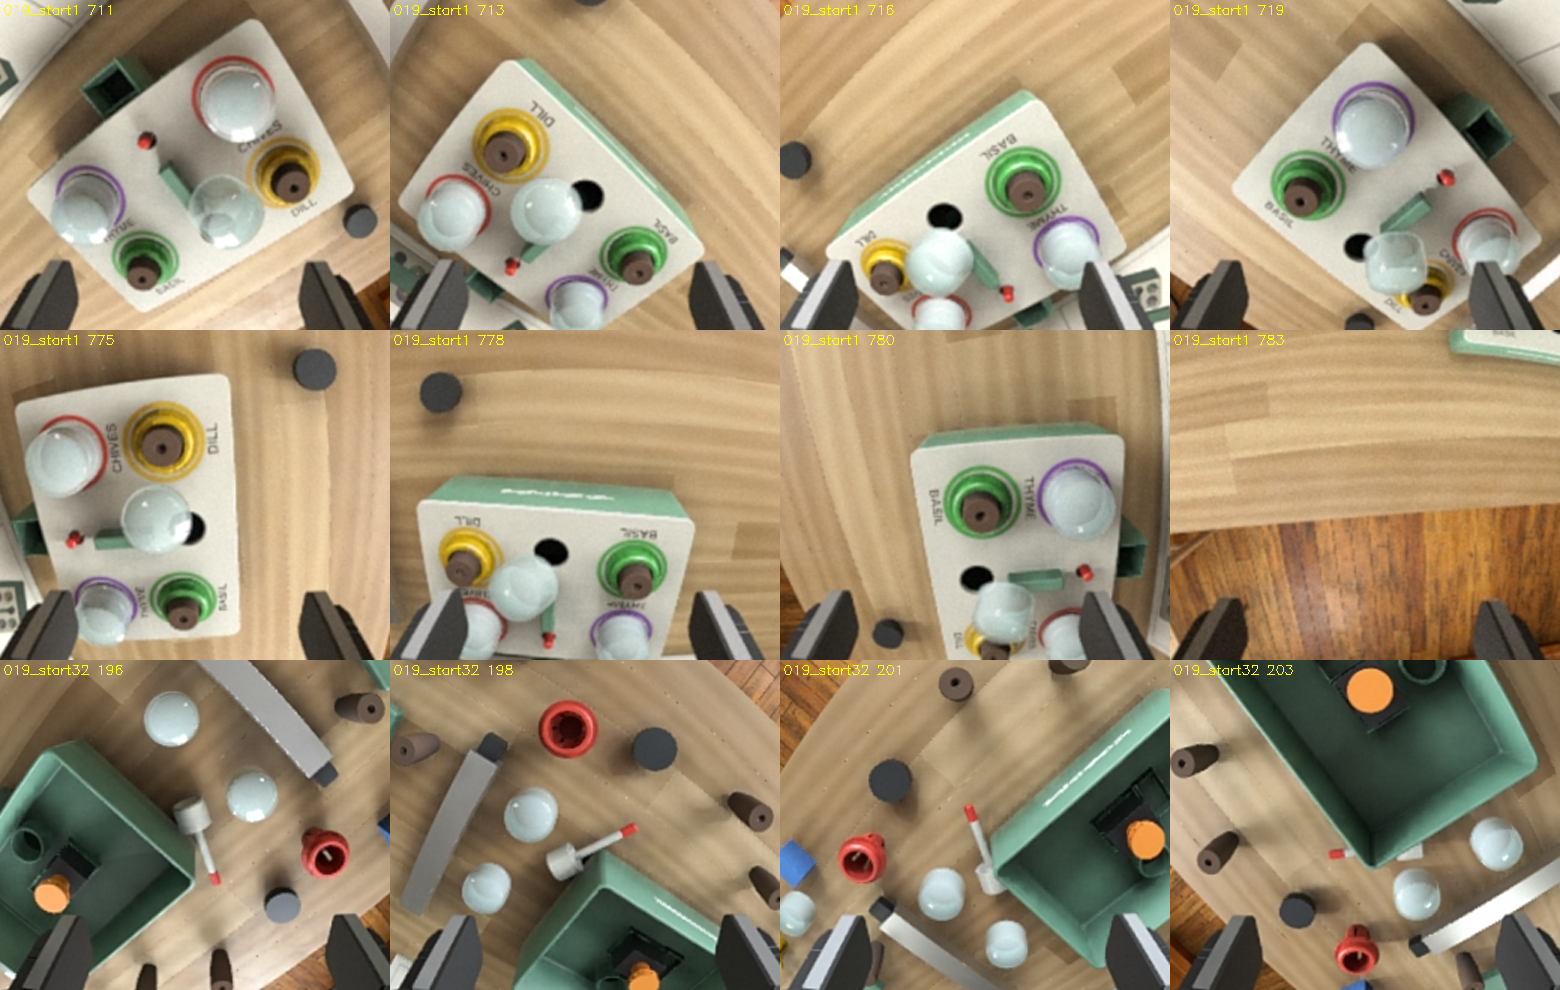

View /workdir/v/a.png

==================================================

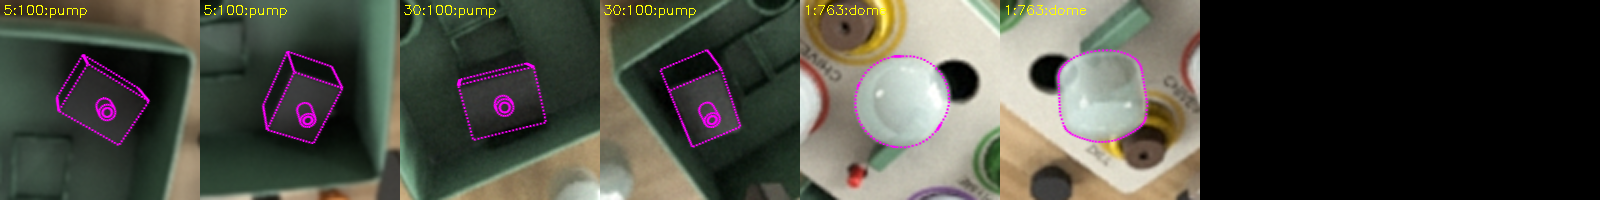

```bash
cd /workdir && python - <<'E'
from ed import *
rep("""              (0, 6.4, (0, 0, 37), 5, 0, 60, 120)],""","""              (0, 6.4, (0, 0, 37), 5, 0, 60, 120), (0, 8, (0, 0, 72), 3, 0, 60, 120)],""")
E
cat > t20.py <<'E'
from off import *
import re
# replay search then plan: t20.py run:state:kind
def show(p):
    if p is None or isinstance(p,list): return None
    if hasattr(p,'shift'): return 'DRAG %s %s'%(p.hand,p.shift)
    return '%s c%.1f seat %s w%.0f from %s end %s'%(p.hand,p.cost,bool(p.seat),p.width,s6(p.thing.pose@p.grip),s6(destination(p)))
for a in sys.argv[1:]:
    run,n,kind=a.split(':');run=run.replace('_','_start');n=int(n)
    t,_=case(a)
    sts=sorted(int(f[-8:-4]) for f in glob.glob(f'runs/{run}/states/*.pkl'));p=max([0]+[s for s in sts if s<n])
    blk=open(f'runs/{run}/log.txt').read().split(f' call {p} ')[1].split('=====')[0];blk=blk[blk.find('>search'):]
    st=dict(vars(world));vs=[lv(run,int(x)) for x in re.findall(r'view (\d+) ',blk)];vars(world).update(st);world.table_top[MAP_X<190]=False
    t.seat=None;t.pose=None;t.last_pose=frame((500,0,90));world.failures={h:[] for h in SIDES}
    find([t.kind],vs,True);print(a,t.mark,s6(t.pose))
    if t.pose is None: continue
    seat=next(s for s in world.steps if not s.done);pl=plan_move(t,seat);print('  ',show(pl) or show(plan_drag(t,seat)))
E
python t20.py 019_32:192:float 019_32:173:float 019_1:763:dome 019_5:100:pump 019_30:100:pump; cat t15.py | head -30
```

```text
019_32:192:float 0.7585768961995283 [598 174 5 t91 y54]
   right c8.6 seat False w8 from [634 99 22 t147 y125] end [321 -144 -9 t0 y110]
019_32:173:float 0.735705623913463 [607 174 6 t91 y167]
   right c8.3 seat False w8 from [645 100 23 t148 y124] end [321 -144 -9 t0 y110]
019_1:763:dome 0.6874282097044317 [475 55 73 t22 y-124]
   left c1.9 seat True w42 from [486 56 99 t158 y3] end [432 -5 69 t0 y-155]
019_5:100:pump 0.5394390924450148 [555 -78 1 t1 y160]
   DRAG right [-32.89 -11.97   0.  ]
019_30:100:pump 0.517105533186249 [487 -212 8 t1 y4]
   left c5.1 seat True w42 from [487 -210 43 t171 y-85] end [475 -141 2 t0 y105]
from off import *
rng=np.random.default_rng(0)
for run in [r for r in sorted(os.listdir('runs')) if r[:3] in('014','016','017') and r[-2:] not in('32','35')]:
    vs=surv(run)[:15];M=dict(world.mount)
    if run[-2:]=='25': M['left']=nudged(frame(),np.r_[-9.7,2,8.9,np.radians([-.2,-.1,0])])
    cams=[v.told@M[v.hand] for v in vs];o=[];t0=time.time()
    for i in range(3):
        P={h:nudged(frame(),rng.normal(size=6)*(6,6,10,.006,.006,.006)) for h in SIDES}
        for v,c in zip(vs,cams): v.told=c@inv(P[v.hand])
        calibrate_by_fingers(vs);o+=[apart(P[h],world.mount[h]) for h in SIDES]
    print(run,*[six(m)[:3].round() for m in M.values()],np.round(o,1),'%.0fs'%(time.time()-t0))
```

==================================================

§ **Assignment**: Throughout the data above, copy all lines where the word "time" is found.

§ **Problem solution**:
    cams=[v.told@M[v.hand] for v in vs];o=[];t0=time.time()
    print(run,*[six(m)[:3].round() for m in M.values()],np.round(o,1),'%.0fs'%(time.time()-t0))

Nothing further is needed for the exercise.